Open celestehorgan opened 3 years ago

ddavisjones commented 3 years ago

@celestehorgan if the goal of this issue is to create categories that would help contributors find their focus areas so that they can contribute more effectively I'd like to help with this. If it's something else, please add it to the description.

edwarnicke commented 3 years ago

@ddavisjones Shall we start brainstorming the problem statement here? :)

ddavisjones commented 3 years ago

@edwarnicke Sure!

edwarnicke commented 3 years ago

@ddavisjones my initial recollection of the problems we are trying to solve is:

  1. How to hold and protect trademarks
  2. How to fund and pay cash expenses (things like domain registration fees etc)
  3. How to support people expenses (like a full time PM for INI)

What other problems do we need to solve?

ddavisjones commented 3 years ago

Framing the Opportunity and Problem Statement

The Inclusive naming initiative was formed in November 2020 to accelerate the consistent, identification and replacement of non-inclusive terms used in IT by companies and projects. The premise :

  1. There are enough learnings and insights from companies and projects who have already embarked on this journey to help those who are just starting.
  2. Even those who are well on their way to making these language changes have open questions and issues that others in the Inclusive naming community have addressed
  3. Open questions that no one has been able to address, are more likely to be answered by diverse groups working on the question together than any one individual company or project.

The challenge of the inclusive naming working group is to create a collaboration model with the right tools and governance that strikes the right balance between structure and openness to help the community achieve our collective goals

edwarnicke commented 3 years ago

@ddavisjones Some slight tweaks on your language, (additions in bold, strikethrough on removals)


Framing the Opportunity and Problem Statement

The Inclusive naming initiative was formed in November 2020 to accelerate the consistent, identification and replacement of non-inclusive terms used in IT by companies and projects. The premise :

  1. There are enough learnings and insights from organizations, companies , and projects , and standards bodies, who have already embarked on this journey to help those who are just starting.
  2. Even those who are well on their way to making these language changes have open questions and issues that others in the Inclusive naming community have addressed
  3. Open questions that no one has been able to address, are more likely to be answered by diverse groups working on the question together than any one individual company or project.
  4. Consistency requires collaboration.

The challenge of the inclusive naming working group is to create a collaboration model with the right tools and governance that strikes the right balance between structure and openness to help the community achieve our collective goals

ddavisjones commented 3 years ago

@edwarnicke I like your tweaks.

Here are my thoughts on what we need to append to the draft above . what do you think?

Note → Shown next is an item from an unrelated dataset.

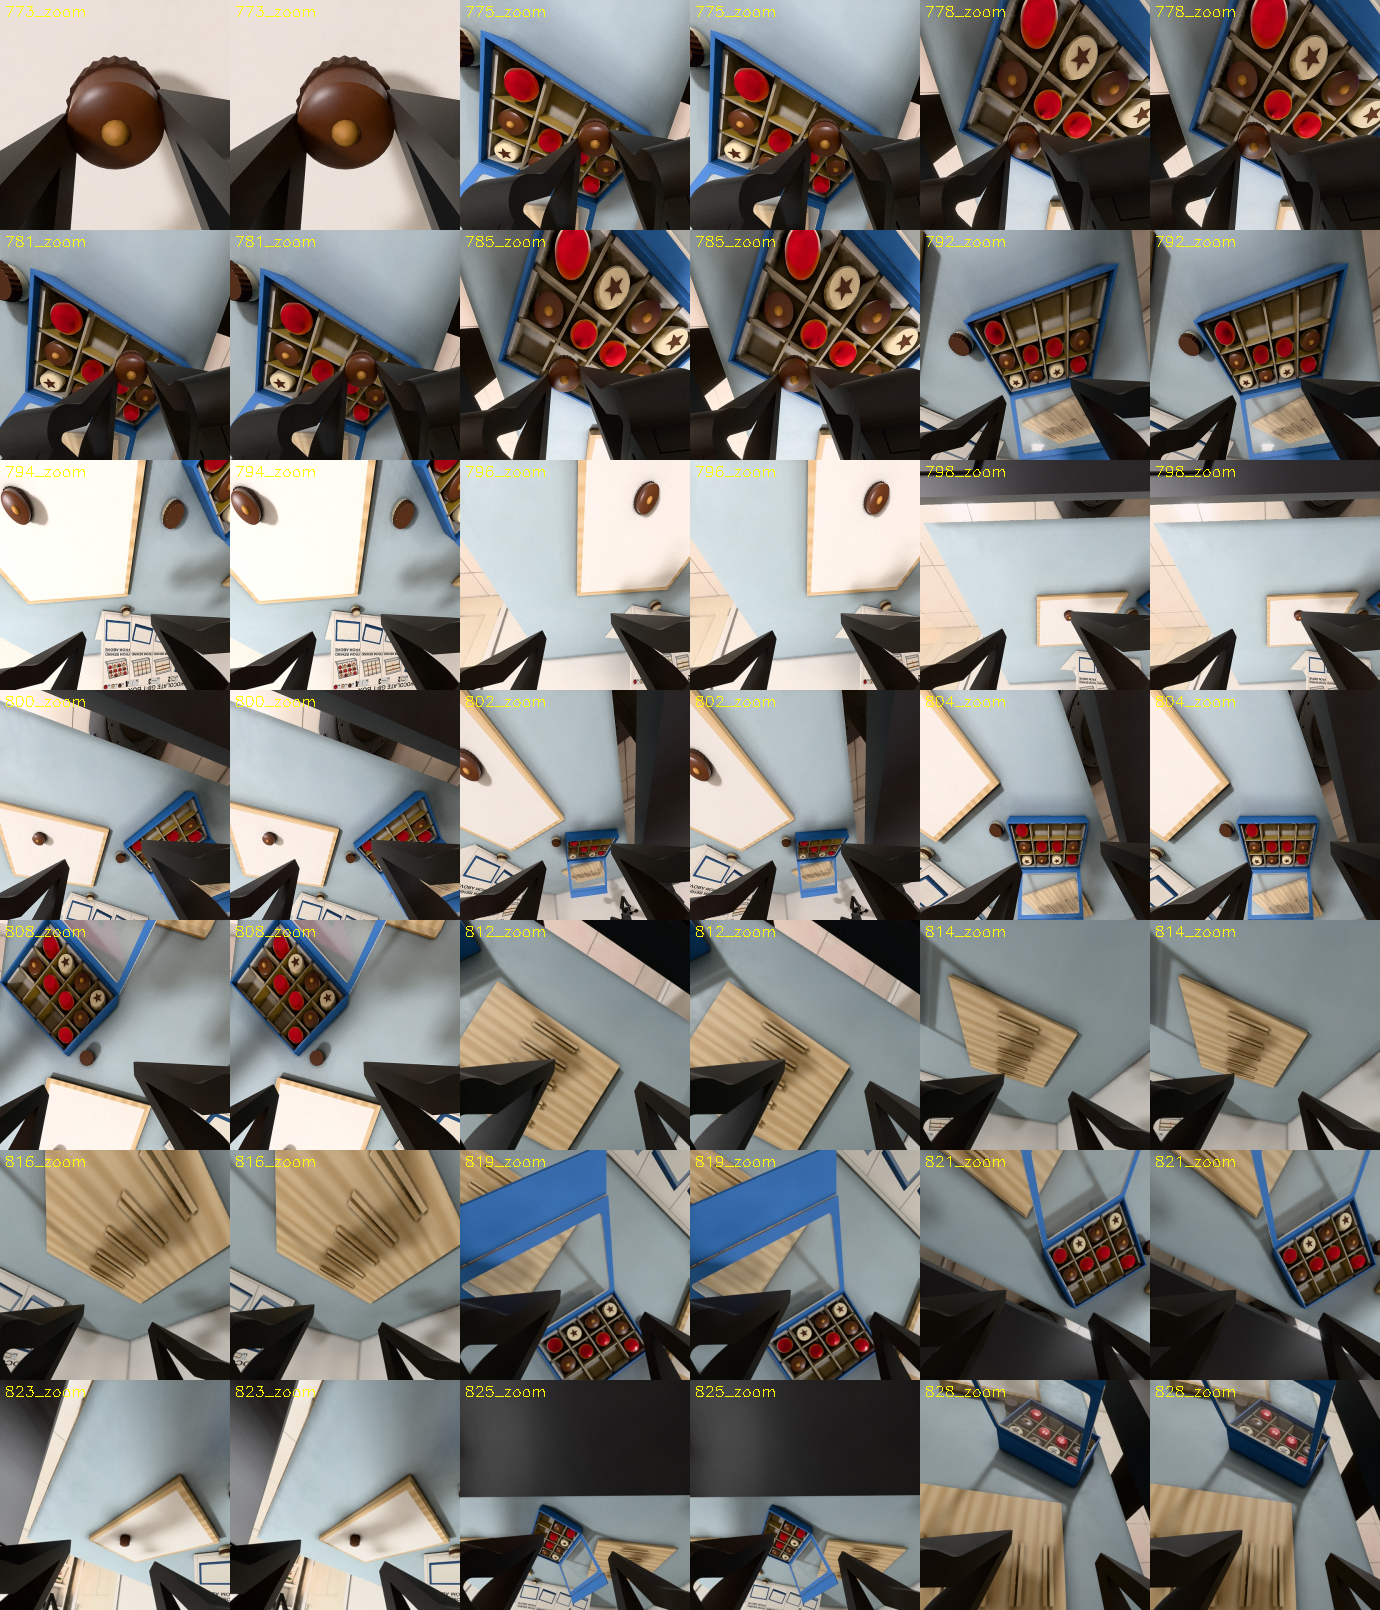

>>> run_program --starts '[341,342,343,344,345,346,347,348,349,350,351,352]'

An effective Collaboration model depends on

  1. A charter that outlines the expected contributions of all participants and leaders ,estimated time per week, the way we would like to work, pull issues from a Kanban, success criteria we set for ourselves, how we gauge progress against those criteria
  2. People to do some level of coordination and project management
  3. People to manage our communications ( onboarding, press, accuracy and cohesion of content on our sites, requests for information)
  4. People to do user experience research and retrospectives with members to validate that what we have established works for them
  5. Tools and infrastructure to support the work we do
  6. Funding and budget management for items that come with a cost ( since not all of this can be achieved through volunteers and donations)
edwarnicke commented 3 years ago

@edwarnicke I like your tweaks.

Here are my thoughts on what we need to append to the draft above . what do you think?

An effective Collaboration model depends on

  1. A charter that outlines the expected contributions of all participants and leaders ,estimated time per week, the way we would like to work, pull issues from a Kanban, success criteria we set for ourselves, how we gauge progress against those criteria

This feels a bit too detailed for me. Usually, governance docs layout basic principles of organization, resourcing, and decision making... typically not tool choices etc. Typically the reason for that is to try to get stable governance that changes infrequently, while allowing relatively permissionless innovation on questions of tools etc.

  1. People to do some level of coordination and project management
  2. People to manage our communications ( onboarding, press, accuracy and cohesion of content on our sites, requests for information)
  3. People to do user experience research and retrospectives with members to validate that what we have established works for them
  4. Tools and infrastructure to support the work we do
  5. Funding and budget management for items that come with a cost ( since not all of this can be achieved through volunteers and donations)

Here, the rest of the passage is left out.